Sebastián Castella no apareció de nuevo en el ruedo de Las Ventas para vivir de la renta que le produjo su faenón a un toro de Jandilla, el pasado 19 de mayo. Antes al contrario, se vio que traía la intención de abrir por segunda vez la Puerta Grande, y estuvo en un tris de conseguirlo. El torete de José Vázquez, bien que terciado, mostró un cierto caudal de nobleza, pero una nobleza pajuna y cansina, esa que no transmite sentimiento emocional alguno, ni al que lo torea ni al que lo contempla. Por tanto, Castella se limitó a conducir su tranco simplón con limpieza de formas, ofreciendo al toro las pausas que fuere menester para que se recuperara del esfuerzo que la bajura de muleta del torero le provocaba. Un estoconazo letal provocó la muerte rápida del toro, y el clamoreo del público provocó, a su vez, que el presidente se viera obligado a conceder la oreja solicitada. El sexto, en cambio, fue el peor toro de la corrida, el más cabroncete.

Rafael Viotti le colocó un asombroso par de banderillas jugándose el pellejo; pero después se ponía Sebastián Castella frente a él y el pájaro de cuentas miraba al tendido… y de reojo al torero. La faena consistió en un extraño “toma y daca” en el que el toro pasa, pero no embiste. Pasea, más bien, a la espera de cobrarse la pieza que merodea por su entorno, vestida de luces. Y, en una de estas, lo cogió de lleno, atravesándole el muslo izquierdo con una cornada de dos trayectorias (20 y 15 centímetros) que los médicos calificaron de “grave”. No obstante, Sebastián continuó en el ruedo, incluso pasando de  muleta a su agresor en un par de series en redondo, hasta meterle la espada hasta la empuñadura. Se fue Castella a la enfermería por su pie, saludando una cerrada ovación, sin el más mínimo aspaviento. Pedazo de toreo, este francés.
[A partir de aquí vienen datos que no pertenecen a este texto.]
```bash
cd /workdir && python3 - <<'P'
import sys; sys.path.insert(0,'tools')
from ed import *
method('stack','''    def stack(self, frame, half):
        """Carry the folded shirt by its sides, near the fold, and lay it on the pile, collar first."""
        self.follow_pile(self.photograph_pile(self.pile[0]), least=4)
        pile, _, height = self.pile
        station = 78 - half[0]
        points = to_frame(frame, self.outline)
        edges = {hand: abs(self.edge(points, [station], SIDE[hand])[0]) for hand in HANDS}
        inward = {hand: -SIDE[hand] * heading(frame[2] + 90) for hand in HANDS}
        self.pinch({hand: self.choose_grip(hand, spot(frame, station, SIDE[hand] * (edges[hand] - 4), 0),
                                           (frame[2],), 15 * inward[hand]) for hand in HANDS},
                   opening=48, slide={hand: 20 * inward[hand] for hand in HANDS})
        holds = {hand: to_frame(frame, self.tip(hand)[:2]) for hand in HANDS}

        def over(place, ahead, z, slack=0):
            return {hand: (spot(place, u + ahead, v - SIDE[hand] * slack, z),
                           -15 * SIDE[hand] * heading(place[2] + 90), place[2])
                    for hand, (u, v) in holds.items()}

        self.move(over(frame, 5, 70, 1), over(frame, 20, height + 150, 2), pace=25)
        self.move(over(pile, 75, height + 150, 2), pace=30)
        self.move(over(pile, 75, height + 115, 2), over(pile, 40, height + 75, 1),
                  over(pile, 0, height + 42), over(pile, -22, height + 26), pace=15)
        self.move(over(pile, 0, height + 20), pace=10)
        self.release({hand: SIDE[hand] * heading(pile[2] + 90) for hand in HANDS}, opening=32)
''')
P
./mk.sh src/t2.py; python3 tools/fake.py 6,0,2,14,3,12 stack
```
Es uno de los candidatos más firmes y más serios para entrar en el cartel de la corrida de Beneficencia.

Fue la corrida en que Morante se amustió en Madrid y los dos toreros que le acompañaban, cortaron oreja. Llovió, pero solo un poco. Por cierto: que ayer se concedieran estas orejas (el público las pidió, eso nadie lo duda), y el día anterior, con mayor causa y mérito, se le negaran a Talavante y, sobre todo, a Luque, me parece un contrasentido. O, más bien, una felonía. ¿Cuándo se va a prefijar y consensuar un criterio igualitario, justo y necesario, en la concesión de trofeos en esta Plaza? ¡Ay, ese palco, tan disparatado como incongruente! ¡Quién te ha visto y quién te ve!